Applying these standards, the Court finds that Normel's out-of-court identification of Panfilo, Reynaldo, XXX265481, and YYY265481 as perpetrators satisfied the totality of circumstances test. Normel had an unobstructed view of the four accused because of their proximity with each other at the time of the mauling and stabbing incidents. The assault happened while Normel and Julius were waiting to hail a jeepney at a lit place along the national highway. Visibility is a vital factor in determining whether eyewitnesses could have identified the perpetrators of crimes. It is settled that when conditions of visibility are favorable, and when the witnesses do not appear to be biased, their assertion as to the identity of the malefactors should normally be accepted.[19] Moreover, Normel had become familiar to Panfilo, Reynaldo, XXX265481, and YYY265481 before the incidents. Normel saw the four accused at the videoke bar and could recall their time of arrival, clothing, and distance when they sat near their table.
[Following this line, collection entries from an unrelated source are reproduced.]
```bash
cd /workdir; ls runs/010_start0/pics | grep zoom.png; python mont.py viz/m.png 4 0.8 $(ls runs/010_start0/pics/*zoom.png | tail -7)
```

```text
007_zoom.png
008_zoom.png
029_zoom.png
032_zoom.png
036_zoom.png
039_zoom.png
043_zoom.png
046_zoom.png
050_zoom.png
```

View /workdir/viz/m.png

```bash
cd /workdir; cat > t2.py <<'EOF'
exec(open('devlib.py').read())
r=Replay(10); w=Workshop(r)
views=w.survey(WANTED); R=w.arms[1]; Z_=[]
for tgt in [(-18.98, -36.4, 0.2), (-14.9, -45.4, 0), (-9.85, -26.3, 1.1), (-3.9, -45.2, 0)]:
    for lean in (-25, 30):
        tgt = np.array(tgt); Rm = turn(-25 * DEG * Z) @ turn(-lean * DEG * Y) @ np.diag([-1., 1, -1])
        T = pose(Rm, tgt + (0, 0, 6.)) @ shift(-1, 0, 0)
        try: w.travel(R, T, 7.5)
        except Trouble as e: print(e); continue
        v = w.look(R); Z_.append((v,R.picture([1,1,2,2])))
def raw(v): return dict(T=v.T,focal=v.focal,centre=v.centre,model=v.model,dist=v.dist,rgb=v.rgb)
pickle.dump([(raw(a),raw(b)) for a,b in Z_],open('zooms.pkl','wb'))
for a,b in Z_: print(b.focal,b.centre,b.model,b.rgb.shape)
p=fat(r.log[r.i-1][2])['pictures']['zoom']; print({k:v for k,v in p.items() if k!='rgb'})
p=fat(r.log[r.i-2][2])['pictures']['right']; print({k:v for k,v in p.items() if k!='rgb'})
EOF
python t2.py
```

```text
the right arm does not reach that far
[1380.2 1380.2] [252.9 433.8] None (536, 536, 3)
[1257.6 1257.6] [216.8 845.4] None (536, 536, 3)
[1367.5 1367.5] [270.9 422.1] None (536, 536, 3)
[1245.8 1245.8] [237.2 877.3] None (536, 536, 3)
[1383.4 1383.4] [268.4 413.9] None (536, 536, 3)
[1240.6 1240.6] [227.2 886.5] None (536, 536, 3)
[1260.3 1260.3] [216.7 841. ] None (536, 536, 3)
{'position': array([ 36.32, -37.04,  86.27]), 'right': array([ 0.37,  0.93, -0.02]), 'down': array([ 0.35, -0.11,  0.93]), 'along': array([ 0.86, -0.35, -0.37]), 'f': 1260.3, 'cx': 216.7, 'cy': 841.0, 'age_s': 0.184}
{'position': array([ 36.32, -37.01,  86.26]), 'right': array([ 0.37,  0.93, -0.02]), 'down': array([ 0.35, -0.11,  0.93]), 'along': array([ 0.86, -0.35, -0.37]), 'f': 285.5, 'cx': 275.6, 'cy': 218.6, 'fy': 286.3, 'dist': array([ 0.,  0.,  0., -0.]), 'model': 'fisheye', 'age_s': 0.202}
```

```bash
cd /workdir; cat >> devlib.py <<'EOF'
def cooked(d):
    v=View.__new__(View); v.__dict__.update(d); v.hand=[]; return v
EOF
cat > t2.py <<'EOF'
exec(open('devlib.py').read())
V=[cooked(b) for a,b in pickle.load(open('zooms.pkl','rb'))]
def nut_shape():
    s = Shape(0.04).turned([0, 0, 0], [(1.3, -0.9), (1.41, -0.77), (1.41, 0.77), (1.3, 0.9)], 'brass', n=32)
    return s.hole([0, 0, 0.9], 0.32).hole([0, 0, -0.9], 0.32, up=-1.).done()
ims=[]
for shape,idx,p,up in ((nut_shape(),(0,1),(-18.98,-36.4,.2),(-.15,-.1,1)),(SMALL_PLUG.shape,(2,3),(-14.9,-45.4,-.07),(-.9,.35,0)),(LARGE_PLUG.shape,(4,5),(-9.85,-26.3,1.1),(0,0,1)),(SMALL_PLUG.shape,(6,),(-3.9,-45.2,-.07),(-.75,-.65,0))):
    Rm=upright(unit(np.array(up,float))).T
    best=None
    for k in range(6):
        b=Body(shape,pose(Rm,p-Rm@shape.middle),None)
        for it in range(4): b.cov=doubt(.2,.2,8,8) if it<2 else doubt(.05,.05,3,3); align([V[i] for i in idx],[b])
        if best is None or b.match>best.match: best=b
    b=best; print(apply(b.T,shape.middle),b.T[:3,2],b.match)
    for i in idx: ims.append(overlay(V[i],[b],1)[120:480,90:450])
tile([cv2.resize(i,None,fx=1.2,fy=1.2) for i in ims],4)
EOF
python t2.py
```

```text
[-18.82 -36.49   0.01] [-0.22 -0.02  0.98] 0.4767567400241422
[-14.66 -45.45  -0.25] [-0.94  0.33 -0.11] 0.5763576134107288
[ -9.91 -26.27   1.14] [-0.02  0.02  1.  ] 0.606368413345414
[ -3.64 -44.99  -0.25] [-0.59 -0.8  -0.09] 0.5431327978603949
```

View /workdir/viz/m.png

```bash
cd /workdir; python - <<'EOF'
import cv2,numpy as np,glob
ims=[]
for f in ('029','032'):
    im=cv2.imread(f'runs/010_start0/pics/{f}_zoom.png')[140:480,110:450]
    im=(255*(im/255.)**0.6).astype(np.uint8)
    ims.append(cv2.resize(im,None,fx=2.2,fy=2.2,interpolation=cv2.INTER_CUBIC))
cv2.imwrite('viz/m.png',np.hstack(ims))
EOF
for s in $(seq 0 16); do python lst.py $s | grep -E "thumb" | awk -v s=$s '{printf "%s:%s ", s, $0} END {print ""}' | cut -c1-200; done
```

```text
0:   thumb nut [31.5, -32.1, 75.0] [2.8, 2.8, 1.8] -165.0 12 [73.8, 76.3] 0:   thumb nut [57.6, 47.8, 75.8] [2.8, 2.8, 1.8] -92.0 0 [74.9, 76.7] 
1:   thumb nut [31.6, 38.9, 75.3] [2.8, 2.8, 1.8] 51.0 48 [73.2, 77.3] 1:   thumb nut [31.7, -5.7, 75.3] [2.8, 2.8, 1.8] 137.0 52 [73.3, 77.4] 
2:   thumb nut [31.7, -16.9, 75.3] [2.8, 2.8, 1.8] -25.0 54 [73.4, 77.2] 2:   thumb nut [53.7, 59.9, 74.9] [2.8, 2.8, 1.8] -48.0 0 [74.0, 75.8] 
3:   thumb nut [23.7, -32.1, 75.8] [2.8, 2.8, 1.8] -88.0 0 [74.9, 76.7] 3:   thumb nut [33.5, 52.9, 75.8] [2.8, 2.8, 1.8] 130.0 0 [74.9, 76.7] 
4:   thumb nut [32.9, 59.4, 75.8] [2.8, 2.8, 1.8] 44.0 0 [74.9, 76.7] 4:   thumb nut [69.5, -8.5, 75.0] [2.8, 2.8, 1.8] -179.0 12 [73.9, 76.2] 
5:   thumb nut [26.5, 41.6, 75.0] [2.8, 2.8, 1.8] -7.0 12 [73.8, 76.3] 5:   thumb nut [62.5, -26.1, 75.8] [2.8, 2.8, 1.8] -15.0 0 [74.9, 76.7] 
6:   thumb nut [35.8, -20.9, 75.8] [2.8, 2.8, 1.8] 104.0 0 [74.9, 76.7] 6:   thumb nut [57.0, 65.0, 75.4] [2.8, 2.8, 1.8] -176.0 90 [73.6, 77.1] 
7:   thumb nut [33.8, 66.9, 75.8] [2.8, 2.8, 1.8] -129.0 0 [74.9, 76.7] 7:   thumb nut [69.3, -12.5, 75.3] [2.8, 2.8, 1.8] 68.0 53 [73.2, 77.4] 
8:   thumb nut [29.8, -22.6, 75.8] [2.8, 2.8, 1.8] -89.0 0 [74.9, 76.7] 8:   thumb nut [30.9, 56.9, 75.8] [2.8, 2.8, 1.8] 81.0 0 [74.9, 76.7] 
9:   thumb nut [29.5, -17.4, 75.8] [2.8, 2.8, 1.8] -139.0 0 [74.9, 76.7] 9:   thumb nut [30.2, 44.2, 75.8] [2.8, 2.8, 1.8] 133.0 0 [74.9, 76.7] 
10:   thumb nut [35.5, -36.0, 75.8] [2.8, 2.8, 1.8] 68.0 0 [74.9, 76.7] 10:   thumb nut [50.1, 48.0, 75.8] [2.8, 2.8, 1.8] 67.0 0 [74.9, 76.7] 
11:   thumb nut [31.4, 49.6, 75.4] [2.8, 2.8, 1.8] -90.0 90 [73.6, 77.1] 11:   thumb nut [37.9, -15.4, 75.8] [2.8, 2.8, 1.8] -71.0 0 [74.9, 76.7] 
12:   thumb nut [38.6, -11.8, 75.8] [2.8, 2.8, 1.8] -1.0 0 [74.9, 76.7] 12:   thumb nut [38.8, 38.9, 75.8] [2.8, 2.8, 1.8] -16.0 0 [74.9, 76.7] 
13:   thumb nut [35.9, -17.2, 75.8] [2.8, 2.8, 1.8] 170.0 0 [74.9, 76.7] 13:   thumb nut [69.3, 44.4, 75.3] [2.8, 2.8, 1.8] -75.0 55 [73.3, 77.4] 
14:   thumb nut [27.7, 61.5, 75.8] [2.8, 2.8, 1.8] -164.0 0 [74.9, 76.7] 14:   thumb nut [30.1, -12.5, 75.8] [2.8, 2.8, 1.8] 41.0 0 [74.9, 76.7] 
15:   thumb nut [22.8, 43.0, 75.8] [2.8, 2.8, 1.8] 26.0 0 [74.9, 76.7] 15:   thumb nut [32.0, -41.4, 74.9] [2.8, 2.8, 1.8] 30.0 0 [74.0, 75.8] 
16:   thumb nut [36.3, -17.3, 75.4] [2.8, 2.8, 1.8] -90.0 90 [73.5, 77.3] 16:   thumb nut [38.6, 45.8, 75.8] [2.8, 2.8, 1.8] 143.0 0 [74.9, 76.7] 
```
Normel exhibited a high level of certainty in his statements at the initial investigation and testimony during the trial. Nothing in the records shows that the supposed intoxication of Normel disrupted his attention or prevented him from having a clear view of the assailants. Normel even explained that he could still comprehend what was happening despite consuming beer as he was accustomed to drinking alcohol. More telling is that there is only a time lapse of ten hours between the commission of the crimes and the out-of-court identification. The crime transpired at 12:00 midnight and Normel identified the perpetrators at 10:00 a.m. on the same day in a photo gallery at the police station. Ideally, a prosecution witness must identify the suspect immediately after the incident. Yet, the Court has considered acceptable an identification made two days after the commission of a crime.[20] In comparison, the present case involved a shorter passage of time. Hence, it can hardly be said that the length of time rendered the positive identification flawed.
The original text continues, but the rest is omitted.